Recuerdo que en los años 50 del siglo pasado nos envolvieron en banderas que no eran las nuestras. Nuestros gobernantes y nuestros referentes nos convencieron de que debíamos pelear (y hasta morir) por esa patria que inventaron ellos para su propio beneficio. Los curas nos rodearon de falsos ídolos y nos dijeron que eran únicos y verdaderos, y que estábamos en posesión de la verdad absoluta. Nos convencieron de que la salvación o condenación eternas dependía de la obediencia a los preceptos que emanaban del catecismo de Trento y de los aquelarres místicos que celebraban sacerdotes de negro y tonsura en la coronilla… que, por cierto, nos asustaban con un castigo horrible y eterno si no éramos obedientes. Todo eso parecía superado y sepultado por el tiempo y por la historia, pero hoy lo vuelvo a ver como un cadáver que se levanta, vivo, vociferante. Son cadáveres con las mismas banderas, con los mismos rosarios y oraciones, con la misma locura. Y lo peor de todo es que estos descerebrados no tienen ni reputísima idea de lo que están haciendo.

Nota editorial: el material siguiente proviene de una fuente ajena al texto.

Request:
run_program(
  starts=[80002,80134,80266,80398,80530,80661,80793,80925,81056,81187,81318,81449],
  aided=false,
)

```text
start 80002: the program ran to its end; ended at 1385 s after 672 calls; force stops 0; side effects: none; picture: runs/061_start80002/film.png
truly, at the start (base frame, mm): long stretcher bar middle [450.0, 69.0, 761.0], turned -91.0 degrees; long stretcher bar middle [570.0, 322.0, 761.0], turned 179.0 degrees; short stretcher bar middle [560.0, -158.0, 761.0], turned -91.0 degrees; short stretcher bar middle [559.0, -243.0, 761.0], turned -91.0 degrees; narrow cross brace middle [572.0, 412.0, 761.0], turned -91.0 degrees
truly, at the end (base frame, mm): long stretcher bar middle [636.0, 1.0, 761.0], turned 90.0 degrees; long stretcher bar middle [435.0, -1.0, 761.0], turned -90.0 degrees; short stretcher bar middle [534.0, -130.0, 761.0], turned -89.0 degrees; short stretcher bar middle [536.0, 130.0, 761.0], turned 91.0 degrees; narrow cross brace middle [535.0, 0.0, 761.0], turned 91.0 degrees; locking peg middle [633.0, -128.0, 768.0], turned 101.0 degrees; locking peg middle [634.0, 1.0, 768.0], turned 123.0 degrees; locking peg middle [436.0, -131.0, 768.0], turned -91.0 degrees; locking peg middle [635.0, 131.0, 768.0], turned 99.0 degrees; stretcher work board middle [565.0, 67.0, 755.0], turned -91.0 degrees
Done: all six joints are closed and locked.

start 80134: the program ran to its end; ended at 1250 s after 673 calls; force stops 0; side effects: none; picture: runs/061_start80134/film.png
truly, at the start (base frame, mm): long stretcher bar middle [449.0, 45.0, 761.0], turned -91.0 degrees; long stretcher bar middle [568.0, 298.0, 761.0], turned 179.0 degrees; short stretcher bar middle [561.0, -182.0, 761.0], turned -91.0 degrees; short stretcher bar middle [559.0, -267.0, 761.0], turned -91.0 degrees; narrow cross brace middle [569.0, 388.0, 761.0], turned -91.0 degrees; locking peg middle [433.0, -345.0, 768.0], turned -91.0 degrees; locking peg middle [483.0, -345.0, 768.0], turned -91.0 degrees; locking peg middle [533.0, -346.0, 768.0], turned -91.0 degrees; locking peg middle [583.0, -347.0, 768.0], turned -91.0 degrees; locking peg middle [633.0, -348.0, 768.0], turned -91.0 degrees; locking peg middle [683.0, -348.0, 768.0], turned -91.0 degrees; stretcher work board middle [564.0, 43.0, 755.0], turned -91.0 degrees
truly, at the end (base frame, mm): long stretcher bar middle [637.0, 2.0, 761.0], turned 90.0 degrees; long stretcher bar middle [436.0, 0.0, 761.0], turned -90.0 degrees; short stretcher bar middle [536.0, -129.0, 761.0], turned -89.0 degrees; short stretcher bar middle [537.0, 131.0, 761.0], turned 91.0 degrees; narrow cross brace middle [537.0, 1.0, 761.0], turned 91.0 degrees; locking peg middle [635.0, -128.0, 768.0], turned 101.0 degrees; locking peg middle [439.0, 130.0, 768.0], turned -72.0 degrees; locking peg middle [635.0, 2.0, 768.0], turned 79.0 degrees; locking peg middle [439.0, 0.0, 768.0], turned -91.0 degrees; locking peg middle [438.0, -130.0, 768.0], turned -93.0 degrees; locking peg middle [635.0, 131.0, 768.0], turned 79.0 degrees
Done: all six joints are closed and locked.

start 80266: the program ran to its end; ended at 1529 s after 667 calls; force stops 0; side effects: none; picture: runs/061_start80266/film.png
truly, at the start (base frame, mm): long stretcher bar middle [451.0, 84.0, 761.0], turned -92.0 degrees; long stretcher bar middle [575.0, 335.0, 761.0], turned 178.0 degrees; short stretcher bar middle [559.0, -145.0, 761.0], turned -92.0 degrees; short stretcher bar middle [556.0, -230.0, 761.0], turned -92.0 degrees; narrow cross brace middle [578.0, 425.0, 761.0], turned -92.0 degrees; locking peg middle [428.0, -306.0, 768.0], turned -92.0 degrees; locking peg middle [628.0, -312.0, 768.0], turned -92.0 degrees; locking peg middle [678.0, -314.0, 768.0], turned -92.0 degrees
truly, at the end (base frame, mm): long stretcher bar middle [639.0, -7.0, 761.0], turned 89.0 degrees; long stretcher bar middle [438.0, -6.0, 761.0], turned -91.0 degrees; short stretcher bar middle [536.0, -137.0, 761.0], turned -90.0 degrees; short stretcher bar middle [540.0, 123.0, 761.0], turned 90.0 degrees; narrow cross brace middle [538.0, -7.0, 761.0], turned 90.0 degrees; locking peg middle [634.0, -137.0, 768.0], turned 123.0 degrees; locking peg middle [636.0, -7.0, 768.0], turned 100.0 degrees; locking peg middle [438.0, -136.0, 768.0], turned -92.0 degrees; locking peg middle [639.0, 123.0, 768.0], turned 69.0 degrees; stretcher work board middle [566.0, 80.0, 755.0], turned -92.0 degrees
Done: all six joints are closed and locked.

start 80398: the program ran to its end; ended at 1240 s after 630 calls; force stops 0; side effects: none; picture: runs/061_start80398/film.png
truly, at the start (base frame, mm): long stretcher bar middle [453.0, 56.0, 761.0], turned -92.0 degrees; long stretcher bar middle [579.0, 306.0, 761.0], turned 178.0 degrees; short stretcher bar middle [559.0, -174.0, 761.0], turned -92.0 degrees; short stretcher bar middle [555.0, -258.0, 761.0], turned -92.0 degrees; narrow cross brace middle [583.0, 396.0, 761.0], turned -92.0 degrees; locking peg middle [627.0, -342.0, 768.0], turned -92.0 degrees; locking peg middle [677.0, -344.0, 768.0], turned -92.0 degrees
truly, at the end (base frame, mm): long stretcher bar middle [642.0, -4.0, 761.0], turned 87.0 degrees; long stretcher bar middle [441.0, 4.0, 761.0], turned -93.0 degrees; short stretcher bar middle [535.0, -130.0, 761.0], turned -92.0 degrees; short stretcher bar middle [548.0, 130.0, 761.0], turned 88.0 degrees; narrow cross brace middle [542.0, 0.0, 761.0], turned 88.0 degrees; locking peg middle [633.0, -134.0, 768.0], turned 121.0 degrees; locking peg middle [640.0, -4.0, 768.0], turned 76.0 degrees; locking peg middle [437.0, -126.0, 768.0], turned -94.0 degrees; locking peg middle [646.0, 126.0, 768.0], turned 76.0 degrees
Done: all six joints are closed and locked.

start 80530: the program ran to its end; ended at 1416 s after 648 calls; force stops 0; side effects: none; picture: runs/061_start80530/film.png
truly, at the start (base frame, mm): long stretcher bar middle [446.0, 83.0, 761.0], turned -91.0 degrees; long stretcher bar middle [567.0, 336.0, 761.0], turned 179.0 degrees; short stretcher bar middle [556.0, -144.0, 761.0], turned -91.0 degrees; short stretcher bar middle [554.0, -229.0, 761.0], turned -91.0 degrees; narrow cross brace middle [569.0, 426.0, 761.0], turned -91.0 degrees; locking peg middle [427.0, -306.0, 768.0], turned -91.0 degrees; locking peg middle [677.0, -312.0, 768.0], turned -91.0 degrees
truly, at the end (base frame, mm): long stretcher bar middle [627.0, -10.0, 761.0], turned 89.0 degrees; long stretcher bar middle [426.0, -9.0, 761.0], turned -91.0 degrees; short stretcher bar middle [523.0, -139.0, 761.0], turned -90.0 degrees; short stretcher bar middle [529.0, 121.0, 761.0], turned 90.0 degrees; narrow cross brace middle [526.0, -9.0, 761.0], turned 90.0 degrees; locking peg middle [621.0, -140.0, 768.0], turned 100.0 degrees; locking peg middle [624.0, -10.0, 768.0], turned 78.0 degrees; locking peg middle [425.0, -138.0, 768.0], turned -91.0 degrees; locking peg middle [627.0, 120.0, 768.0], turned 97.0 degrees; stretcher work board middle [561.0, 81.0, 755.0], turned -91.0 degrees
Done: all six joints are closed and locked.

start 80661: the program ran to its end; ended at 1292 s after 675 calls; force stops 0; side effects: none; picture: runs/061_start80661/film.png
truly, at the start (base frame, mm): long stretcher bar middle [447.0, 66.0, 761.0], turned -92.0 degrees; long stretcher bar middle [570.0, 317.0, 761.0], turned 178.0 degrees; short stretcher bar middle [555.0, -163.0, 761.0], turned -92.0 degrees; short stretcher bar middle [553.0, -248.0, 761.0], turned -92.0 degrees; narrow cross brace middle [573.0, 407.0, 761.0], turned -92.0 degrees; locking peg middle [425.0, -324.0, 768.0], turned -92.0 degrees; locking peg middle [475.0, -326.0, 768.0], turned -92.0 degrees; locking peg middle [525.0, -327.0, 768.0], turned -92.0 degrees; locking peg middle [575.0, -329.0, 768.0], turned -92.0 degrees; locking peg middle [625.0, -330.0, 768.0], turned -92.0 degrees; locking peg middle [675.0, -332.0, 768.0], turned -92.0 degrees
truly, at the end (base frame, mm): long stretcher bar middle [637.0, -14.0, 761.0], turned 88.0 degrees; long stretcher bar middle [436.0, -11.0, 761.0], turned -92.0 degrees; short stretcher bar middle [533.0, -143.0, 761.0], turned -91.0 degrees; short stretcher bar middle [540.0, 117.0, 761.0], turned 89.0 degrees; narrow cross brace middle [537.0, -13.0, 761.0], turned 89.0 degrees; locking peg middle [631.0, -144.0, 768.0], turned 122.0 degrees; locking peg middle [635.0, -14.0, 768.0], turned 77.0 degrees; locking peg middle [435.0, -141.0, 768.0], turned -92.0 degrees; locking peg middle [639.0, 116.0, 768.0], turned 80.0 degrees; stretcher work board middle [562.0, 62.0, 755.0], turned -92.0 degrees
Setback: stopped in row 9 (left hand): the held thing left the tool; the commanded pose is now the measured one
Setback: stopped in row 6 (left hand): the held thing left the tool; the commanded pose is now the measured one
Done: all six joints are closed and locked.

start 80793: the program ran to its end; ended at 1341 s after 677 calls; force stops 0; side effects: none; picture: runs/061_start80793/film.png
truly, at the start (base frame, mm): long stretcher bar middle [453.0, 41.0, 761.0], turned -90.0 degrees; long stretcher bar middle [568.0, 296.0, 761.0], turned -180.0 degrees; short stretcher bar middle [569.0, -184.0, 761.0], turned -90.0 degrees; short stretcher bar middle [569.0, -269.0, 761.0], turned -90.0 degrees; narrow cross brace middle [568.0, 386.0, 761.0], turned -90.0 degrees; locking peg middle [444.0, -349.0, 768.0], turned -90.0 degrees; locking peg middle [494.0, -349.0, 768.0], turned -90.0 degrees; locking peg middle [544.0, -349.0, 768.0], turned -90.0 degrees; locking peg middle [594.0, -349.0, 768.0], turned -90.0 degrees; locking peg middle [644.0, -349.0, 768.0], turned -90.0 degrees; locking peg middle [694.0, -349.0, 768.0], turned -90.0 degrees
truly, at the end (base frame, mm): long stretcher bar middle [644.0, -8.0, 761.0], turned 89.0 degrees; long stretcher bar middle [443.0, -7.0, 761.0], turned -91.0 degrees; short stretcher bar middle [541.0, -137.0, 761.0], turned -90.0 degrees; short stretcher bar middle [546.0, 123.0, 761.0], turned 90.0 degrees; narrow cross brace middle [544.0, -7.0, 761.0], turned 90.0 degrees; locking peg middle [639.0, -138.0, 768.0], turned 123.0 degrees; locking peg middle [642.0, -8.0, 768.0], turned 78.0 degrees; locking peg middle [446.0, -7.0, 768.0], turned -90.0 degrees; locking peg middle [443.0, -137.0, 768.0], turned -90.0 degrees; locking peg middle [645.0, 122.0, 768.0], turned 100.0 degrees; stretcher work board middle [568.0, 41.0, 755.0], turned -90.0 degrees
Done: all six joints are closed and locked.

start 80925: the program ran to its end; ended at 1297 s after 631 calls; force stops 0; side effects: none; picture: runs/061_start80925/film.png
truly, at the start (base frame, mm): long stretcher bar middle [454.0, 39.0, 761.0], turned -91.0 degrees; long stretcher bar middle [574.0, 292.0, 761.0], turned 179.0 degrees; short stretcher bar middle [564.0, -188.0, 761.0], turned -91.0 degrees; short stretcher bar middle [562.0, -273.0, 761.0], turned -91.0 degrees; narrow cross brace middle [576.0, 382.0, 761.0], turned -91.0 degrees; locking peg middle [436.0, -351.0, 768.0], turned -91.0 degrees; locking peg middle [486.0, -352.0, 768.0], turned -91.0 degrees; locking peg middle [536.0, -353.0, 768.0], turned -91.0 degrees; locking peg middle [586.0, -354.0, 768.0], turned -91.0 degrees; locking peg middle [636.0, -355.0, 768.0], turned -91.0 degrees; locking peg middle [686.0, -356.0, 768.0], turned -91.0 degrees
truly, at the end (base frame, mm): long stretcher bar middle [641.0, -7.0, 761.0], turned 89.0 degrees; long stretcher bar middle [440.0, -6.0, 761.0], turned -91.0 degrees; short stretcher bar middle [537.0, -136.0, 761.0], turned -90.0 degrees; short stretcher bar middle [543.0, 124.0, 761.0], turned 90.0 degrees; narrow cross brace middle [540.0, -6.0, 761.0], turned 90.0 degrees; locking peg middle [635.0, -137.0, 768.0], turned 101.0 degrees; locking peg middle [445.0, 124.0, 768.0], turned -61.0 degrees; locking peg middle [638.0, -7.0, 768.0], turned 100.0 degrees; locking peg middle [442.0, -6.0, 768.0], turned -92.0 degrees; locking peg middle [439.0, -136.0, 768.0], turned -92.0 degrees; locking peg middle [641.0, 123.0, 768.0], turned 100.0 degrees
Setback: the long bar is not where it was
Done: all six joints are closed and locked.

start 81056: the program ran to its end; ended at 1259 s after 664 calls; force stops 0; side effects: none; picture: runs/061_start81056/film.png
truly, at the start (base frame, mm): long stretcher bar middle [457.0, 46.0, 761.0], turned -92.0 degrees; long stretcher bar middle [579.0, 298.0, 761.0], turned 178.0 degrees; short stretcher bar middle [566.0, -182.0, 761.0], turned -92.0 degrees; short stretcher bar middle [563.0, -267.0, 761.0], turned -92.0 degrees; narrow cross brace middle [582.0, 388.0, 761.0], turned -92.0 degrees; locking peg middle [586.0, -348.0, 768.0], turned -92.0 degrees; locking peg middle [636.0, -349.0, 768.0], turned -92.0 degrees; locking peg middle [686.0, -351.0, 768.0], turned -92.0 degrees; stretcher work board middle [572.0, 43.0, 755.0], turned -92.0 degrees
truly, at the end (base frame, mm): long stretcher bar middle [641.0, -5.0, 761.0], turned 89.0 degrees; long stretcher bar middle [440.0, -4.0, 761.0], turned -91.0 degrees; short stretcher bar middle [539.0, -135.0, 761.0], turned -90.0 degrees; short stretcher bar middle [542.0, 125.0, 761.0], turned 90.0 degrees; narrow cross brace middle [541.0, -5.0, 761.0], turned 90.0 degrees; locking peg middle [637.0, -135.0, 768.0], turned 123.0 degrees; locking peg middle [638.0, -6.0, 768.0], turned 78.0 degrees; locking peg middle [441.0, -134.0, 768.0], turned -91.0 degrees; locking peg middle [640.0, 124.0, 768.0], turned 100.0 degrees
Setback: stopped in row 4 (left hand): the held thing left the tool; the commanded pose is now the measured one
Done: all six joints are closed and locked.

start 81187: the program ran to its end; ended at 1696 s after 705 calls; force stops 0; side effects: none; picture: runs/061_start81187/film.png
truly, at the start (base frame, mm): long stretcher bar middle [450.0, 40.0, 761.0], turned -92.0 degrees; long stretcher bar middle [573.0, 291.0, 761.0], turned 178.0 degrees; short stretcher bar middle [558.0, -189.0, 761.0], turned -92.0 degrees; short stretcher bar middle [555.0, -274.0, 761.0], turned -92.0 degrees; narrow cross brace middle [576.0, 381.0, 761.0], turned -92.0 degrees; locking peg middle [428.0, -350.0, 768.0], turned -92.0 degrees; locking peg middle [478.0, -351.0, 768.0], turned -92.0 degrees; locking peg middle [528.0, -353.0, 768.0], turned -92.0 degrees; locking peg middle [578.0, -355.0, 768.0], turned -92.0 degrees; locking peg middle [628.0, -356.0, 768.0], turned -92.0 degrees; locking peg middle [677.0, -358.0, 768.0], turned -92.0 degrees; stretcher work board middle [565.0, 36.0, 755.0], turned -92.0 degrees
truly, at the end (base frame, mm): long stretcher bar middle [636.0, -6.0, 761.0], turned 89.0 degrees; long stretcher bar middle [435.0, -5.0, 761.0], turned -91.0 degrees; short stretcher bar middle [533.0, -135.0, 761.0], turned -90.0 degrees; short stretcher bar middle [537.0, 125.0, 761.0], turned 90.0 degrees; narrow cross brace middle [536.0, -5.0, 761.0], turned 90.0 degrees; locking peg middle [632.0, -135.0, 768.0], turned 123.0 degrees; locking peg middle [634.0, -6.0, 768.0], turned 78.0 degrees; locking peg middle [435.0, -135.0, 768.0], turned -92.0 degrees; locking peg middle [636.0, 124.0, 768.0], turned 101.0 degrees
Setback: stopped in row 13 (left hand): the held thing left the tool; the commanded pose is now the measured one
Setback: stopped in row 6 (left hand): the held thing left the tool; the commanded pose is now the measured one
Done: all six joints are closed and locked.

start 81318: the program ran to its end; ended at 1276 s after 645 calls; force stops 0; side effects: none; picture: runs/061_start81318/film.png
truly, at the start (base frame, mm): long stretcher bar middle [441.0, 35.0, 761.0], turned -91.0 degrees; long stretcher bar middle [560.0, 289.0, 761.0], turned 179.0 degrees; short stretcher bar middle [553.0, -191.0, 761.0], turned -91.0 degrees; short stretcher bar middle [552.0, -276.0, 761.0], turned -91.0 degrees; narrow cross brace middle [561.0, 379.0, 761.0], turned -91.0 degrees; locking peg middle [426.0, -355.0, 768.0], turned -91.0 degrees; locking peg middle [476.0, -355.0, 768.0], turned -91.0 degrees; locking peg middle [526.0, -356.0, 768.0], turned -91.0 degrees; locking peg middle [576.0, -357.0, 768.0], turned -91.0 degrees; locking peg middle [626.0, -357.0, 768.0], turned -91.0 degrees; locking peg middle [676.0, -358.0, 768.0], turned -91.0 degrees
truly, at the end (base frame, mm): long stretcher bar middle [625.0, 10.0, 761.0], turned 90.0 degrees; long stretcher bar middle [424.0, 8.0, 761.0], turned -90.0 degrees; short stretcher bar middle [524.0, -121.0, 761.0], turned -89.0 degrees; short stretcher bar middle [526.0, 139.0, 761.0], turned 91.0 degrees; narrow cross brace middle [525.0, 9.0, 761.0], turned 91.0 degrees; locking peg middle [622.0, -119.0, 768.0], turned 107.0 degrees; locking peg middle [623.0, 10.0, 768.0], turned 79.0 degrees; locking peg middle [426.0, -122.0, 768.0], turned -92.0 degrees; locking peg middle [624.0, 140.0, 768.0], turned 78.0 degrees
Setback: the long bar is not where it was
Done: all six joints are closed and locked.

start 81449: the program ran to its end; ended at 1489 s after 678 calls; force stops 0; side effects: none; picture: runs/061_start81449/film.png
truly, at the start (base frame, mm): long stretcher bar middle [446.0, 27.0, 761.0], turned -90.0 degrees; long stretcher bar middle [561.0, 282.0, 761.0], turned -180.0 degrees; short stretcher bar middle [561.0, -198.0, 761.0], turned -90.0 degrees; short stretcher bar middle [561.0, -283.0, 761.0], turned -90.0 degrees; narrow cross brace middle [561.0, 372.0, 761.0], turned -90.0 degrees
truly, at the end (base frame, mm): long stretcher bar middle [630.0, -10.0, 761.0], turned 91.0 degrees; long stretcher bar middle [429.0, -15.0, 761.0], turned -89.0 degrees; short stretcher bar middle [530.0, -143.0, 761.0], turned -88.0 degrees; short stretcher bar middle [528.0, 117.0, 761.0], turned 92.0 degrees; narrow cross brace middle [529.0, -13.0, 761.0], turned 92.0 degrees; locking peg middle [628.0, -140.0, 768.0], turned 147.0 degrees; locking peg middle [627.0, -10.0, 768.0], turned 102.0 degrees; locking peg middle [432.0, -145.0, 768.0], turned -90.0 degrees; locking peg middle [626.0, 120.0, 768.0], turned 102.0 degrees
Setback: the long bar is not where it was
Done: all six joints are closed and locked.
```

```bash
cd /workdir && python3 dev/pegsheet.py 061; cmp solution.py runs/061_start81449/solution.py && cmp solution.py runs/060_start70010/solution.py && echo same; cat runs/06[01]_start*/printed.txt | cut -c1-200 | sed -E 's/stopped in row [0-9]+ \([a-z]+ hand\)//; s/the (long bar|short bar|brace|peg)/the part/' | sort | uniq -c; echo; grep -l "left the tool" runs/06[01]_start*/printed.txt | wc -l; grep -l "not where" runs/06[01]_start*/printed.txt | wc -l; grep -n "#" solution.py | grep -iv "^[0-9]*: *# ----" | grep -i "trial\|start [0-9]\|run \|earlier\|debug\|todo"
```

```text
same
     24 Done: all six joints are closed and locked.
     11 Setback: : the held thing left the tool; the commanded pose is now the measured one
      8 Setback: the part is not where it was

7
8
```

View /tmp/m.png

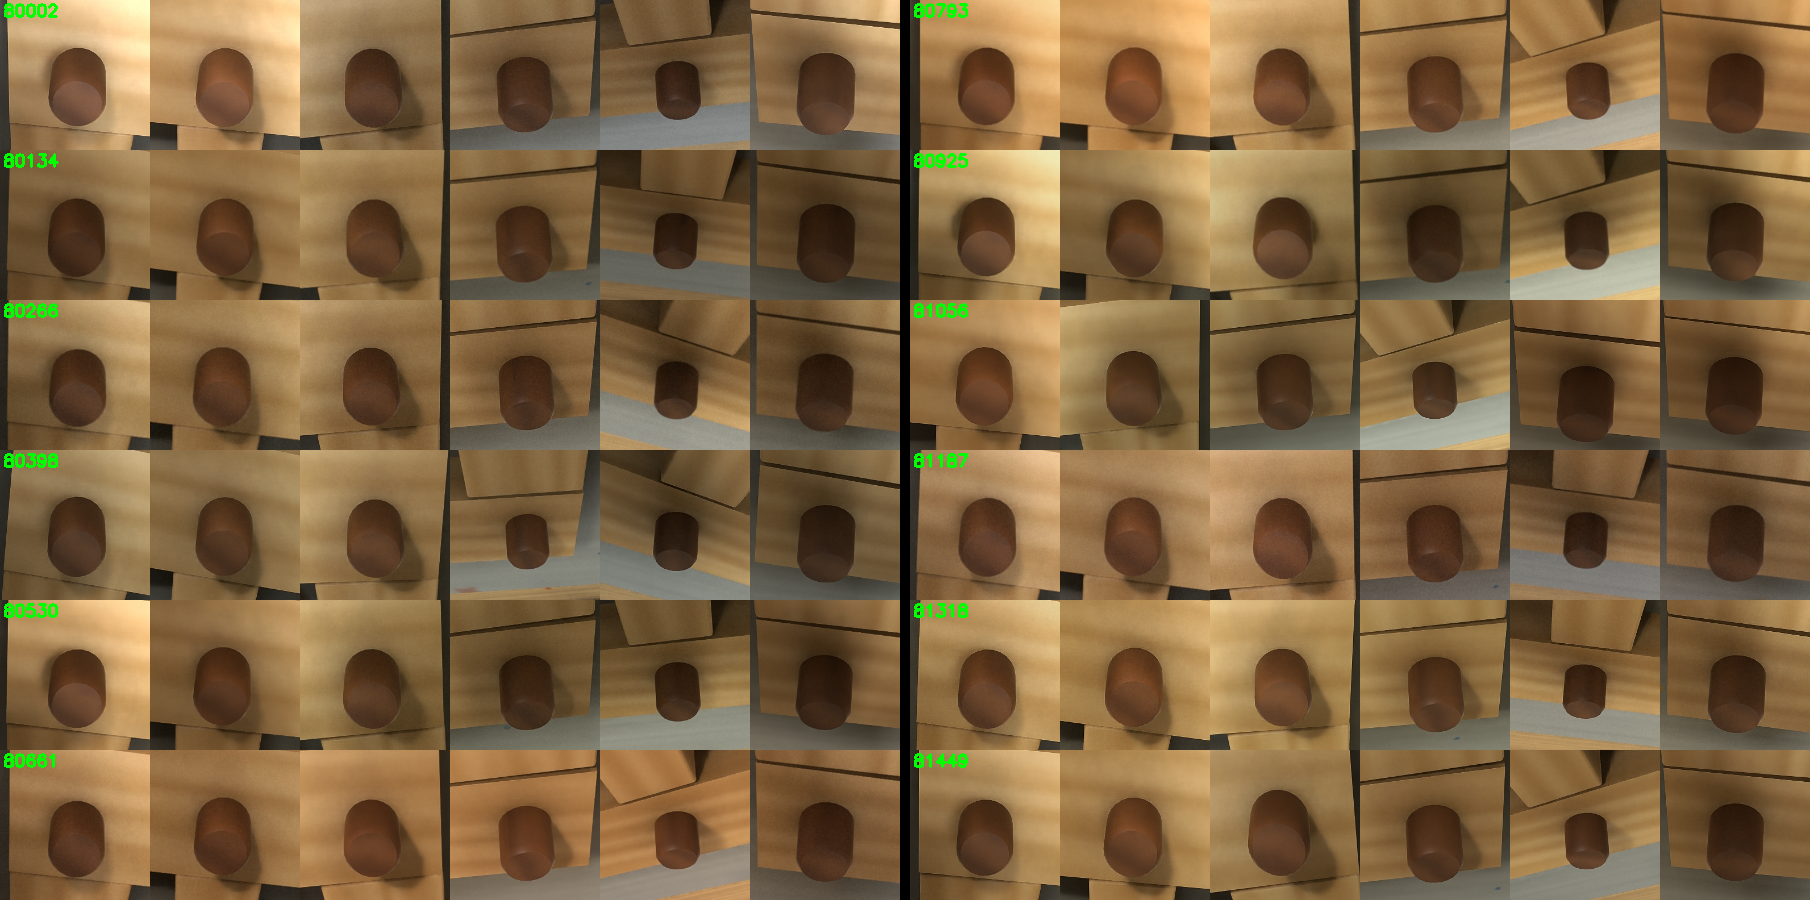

Ya tengo demasiadas décadas en la mochila y sé que lo único que importa es atesorar muchos momentos felices en esta vida —cuántos más, mejor— porque no hay otra vida, no hay cielo, paraíso, nirvana o valhalla. Y sé que a la felicidad no se llega enarbolando banderas al viento, reverenciando falsos ídolos o rodeándonos de cosas inútiles. La felicidad es una cosa mucho más sencilla, y todos lo sabemos en cuanto nos paramos un momento a reflexionar. Estoy convencido de que la mayor parte de la gente —en cada sitio, en cualquier cultura, en toda época— desea vivir su vida en paz y dejar en paz a los demás, aspira a querer y ser querido, a abrazar con calidez, desea sobre todo criar a sus hijos y a mimar a sus nietos…
Una vez aseguradas las necesidades básicas (cuando eso es posible), la gente sin poderes, la que pasea por las aceras de los pueblos —en una inmensa mayoría—, no está crispada y ya tiene una patria mucho más noble y más sencilla a la que deberse: el paisaje de la niñez, el paisanaje que acompañó los primeros pasos, la vuelta a casa, las personas cercanas que dan calor y color a la vida. Esa es la patria noble de cada uno de nosotros. Apenas hay hostilidad entre la gente que se cruza por las aceras, y si aflorase es por culpa de ese patógeno que emana desde los medios de comunicación tóxicos. A veces nos saludamos sin conocernos… te veo, pasas a mi lado, te reconozco como ser humano, no eres mi enemigo, no soy tu enemigo, habitamos el mismo planeta… La inmensa mayoría de la gente de las aceras no tiene nada que ver con la crispación que esputan muchos políticos desde la tribuna, no comparte la estulticia tendenciosa de muchos tertulianos, no sintoniza con la locura que rezuma desde los púlpitos o desde las redes sociales. La gente que se cruza por las aceras está muy mal representada en el parlamento, en las tertulias, en los púlpitos y en las redes sociales. Algo olía a podrido en Dinamarca, pero en nuestra sociedad también…
Ese deseo de vivir la vida en paz y dejar en paz a los demás, la aspiración a querer y ser querido, el deseo de abrazar al otro, de criar a nuestros hijos y a mimar a los nietos… estos conceptos son incompatibles con banderolas al viento, fanfarrias militares, proclamas patrióticas y patrias necesitadas de mártires… porque eso implica inventar enemigos a los que odiar. La felicidad es incompatible con la imposición de ideas, con el miedo al castigo eterno que proponen las religiones del libro. La felicidad no casa con la salvaje libertad de los mercados y es incompatible con el consumo de cosas inútiles que necesita el capitalismo depredador… Todo es más sencillo. Todo es más sencillo, pero nos empeñamos en complicarlo. ¡Qué manera de hacer el imbécil tenemos!